From 8 March to 26 May 2013 GAMeC – Galleria d’Arte Moderna e Contemporanea di Bergamo is pleased to host POP, REALISMS AND POLITICS. Brazil – Argentina, 1960s.

Curated by Paulo Herkenhoff and Rodrigo Alonso, the exhibition presents and analyses the artistic production of Brazil and Argentina during the Sixties, highlighting the artists’ creativity and originality, as well as the challenges they faced in a decade of profound social changes.

GAMeC is the third of the four venues of the exhibition, which was hosted – with exhibition projects conceived for each institution – at Fundación PROA in Buenos Aires and Museu Oscar Niemeyer in Curitiba in 2012. It will then be staged at MAM – Museu de Arte Moderna do Rio de Janeiro, concluding the exhibition itinerary.

The exhibition title contains a reference to the artistic movements that inspired the works on show and to the topics that are examined, first of all, English and American Pop Art and French Nouveau Réalisme, as well as Situationism, the Argentine Otra Figuración movement, and the Brazilian Nova Objetividade and Tropicália movements.
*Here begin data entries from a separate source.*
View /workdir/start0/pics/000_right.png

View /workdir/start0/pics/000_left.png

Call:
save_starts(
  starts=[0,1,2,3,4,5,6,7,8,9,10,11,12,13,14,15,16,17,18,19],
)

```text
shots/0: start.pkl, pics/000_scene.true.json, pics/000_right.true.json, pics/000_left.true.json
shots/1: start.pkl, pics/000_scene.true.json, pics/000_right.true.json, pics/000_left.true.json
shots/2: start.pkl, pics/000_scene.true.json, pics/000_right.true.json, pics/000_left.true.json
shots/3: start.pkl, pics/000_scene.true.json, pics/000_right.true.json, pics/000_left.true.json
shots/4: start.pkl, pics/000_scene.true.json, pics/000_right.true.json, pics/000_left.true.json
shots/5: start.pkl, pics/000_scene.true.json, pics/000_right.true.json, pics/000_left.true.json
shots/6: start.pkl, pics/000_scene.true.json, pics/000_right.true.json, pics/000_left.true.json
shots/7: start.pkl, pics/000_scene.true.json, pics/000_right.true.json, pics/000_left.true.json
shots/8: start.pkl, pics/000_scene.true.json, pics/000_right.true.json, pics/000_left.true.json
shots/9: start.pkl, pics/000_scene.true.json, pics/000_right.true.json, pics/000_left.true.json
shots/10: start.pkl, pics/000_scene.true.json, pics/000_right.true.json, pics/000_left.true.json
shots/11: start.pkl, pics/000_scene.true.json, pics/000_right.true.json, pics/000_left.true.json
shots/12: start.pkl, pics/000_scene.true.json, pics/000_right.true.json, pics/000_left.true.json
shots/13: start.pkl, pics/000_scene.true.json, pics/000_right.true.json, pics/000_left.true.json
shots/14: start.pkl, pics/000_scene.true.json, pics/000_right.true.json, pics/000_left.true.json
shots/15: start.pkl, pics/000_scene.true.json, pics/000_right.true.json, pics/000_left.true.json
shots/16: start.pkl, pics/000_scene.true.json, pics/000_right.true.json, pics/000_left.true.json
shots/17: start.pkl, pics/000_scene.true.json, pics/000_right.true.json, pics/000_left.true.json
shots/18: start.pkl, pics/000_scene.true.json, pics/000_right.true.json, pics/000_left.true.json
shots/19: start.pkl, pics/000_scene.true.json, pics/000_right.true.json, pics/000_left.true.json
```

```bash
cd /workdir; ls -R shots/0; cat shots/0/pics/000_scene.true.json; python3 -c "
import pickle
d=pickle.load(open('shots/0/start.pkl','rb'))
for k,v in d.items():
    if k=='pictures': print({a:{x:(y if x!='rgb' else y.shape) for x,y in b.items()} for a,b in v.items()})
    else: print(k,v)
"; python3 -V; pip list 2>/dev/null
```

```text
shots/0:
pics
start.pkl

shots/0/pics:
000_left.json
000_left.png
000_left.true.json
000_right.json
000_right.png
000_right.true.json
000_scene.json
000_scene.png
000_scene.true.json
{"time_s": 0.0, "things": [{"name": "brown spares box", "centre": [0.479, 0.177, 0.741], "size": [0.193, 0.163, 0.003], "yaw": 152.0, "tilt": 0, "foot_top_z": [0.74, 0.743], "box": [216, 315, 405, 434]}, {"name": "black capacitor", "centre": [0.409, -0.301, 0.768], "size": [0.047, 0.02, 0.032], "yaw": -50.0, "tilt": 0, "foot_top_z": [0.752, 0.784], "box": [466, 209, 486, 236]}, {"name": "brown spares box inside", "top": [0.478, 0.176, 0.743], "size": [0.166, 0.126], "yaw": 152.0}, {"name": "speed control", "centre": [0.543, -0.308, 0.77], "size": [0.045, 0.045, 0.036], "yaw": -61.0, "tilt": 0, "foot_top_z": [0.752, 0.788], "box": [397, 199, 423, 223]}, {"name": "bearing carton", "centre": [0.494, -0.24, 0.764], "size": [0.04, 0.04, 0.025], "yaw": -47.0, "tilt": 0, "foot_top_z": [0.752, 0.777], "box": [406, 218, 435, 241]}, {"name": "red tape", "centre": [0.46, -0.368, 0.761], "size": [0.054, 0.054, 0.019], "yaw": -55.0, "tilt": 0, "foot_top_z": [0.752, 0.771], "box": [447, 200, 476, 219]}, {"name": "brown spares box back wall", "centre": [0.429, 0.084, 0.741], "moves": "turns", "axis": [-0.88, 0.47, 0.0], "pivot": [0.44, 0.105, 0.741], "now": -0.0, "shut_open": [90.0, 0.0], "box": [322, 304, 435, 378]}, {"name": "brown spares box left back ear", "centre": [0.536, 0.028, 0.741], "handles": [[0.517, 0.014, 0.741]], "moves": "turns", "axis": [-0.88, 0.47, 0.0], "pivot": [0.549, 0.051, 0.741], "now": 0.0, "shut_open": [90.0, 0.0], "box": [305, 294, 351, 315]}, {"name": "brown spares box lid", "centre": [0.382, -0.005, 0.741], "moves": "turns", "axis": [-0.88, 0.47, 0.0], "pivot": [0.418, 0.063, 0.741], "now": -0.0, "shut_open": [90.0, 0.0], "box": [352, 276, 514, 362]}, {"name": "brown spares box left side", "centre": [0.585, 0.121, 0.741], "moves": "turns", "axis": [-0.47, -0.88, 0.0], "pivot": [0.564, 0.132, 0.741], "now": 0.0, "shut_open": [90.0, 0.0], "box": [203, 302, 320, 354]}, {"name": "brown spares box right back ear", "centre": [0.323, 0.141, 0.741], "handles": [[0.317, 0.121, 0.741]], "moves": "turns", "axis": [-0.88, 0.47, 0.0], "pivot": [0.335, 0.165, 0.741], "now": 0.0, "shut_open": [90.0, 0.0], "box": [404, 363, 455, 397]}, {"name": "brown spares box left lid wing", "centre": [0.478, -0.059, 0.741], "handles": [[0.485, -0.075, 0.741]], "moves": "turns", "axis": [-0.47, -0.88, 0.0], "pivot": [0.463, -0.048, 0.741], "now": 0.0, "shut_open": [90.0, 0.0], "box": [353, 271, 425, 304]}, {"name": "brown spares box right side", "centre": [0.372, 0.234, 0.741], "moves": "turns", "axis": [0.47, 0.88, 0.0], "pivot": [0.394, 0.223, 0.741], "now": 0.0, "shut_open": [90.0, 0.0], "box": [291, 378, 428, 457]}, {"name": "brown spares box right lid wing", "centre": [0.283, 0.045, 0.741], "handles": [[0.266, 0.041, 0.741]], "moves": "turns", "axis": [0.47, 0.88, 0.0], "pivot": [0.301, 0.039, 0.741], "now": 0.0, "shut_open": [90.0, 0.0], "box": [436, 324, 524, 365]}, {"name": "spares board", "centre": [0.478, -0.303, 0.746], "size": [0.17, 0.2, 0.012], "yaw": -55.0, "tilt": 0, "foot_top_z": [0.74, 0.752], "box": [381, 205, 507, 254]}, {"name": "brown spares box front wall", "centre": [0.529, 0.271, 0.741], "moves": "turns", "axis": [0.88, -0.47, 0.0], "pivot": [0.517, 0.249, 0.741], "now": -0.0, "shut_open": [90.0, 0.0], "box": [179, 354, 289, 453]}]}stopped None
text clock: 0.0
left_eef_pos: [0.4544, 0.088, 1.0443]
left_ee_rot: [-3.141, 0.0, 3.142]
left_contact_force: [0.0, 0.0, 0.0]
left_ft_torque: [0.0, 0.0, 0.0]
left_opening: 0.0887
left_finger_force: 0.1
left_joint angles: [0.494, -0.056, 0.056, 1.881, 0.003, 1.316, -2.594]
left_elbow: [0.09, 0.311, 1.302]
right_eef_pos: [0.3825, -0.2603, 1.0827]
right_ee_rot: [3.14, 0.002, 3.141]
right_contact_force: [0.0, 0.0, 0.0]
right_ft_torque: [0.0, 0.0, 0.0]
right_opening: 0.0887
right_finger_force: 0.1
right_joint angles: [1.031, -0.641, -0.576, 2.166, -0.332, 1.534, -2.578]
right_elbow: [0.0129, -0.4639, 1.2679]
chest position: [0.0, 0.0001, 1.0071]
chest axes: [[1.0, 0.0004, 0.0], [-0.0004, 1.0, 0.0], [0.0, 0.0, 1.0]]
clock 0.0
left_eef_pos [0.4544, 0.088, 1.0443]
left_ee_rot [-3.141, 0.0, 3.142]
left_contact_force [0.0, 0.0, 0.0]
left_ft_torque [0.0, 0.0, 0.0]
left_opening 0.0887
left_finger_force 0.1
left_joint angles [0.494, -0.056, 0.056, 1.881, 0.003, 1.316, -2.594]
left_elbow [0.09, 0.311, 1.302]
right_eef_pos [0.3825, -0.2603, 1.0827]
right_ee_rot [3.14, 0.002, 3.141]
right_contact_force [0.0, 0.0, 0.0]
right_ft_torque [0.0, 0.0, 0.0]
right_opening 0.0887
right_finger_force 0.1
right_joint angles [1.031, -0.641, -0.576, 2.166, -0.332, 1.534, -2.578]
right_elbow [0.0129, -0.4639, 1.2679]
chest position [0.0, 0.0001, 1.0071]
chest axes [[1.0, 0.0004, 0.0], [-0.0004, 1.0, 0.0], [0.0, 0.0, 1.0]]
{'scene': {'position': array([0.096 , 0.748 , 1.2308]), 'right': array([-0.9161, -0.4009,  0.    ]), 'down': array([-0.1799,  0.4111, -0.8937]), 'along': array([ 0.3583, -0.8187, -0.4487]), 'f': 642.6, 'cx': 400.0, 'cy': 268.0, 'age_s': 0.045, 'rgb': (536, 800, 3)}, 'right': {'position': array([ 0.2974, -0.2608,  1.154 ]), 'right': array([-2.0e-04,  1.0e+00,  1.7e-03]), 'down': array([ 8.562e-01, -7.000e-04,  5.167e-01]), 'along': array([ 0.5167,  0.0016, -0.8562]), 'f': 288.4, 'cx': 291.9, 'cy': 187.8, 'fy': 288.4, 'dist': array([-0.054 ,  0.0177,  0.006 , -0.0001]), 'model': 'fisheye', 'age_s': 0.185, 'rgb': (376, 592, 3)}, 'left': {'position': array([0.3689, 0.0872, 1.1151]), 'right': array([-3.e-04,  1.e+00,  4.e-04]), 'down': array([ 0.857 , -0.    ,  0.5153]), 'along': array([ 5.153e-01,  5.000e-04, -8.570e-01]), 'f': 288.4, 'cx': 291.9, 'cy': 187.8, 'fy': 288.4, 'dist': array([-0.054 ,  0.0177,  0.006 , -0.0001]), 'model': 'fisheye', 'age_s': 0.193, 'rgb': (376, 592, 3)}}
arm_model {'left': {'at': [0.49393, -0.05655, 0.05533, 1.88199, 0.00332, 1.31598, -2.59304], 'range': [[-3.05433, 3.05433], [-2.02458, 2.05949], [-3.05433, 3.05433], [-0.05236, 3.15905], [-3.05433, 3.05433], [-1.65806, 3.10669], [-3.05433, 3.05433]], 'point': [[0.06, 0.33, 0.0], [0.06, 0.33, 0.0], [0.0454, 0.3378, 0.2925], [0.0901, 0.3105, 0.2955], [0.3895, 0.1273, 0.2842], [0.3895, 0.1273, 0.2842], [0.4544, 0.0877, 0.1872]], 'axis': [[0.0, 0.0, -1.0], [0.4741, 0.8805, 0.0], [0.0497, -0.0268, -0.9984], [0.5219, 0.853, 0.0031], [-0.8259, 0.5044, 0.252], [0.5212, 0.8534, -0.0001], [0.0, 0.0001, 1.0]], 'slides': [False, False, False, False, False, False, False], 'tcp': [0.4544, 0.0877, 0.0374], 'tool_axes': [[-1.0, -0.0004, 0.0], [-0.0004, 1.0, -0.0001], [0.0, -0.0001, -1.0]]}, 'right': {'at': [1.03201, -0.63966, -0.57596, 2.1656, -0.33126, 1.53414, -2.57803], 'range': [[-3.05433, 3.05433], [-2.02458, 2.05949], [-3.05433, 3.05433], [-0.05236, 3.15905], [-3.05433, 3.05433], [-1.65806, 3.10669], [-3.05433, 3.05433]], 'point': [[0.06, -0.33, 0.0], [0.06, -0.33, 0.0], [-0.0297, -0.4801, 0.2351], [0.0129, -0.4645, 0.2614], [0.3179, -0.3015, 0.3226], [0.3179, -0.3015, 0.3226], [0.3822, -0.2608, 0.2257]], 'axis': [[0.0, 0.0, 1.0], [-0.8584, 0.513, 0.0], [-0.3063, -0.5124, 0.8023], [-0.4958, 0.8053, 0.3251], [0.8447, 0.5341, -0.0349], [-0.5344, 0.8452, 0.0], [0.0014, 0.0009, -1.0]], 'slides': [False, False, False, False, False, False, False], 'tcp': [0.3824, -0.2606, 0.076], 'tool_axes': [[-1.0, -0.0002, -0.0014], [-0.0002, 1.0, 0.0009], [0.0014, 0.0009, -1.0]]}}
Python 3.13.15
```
The exhibition brings together a rich group of works based on their shared historical background. In fact, the works show many similarities, starting with their subjects: mass consumerism, advertising, design, fashion, and, above all, political resistance.
This is a dynamic, powerful and unconventional art, the mirror of two nations that faced serious social problems such as poverty, poor living conditions, power struggles, military pressures and internal migration. These works, which often sparked controversy and scandal, eschewed the conventions of art disciplines, disregarding forms with the aim of engaging the viewer.

In the show, the icons of American Pop Art find an answer in the personal vision of this movement proposed by South American artists, arising from the need to act and experiment from the perspective of their own backgrounds, free of the pressures of a discipline and the requirements of a market.
In those years, the artists understood that freedom of expression and the ability to grasp and co-opt the mass media were essential to ensure the development of culture and their own art. Unlike their American counterparts, however, the South American artists embraced a real mass media art that set out to inhabit them, operating directly on their inner workings, upsetting and violating them.
Happening, parades, urban interventions: participation art left institutional spaces behind to take place in daily life and the artists became the protagonists of a real revolution in fashion, behaviour and social interaction.
This challenge entailed a number of risks during a military dictatorship that tightly controlled the public circulation of information. We can’t forget that, in the Sixties, South America experienced specific sets of circumstances related to the Cold War: ideological confrontations, social movements, armed struggles and resistance to military regimes, state terrorism.

The works on show at GAMeC offer a unique glimpse of this ‘art of contradictions’: the exhibition includes films, paintings, installations, drawings, photographs and documents from international museums and private collections. There are around 140 works by important Brazilian and Argentine artists who shattered existing structures and embraced political commitments, creating images that have proven pivotal to twentieth-century art.
These include works by Antonio Berni, Delia Cancela, Raymundo Colares, Eduardo Costa, Jorge de la Vega, Antonio Dias, Rubens Gerchman, Carmela Gross, Roberto Jacoby, Anna Maria Maiolino, Marta Minujín, Cildo Meireles, Pablo Menicucci, Luis Felipe Noé, Hélio Oiticica, Lygia Pape, Evandro Teixeira, Claudio Tozzi.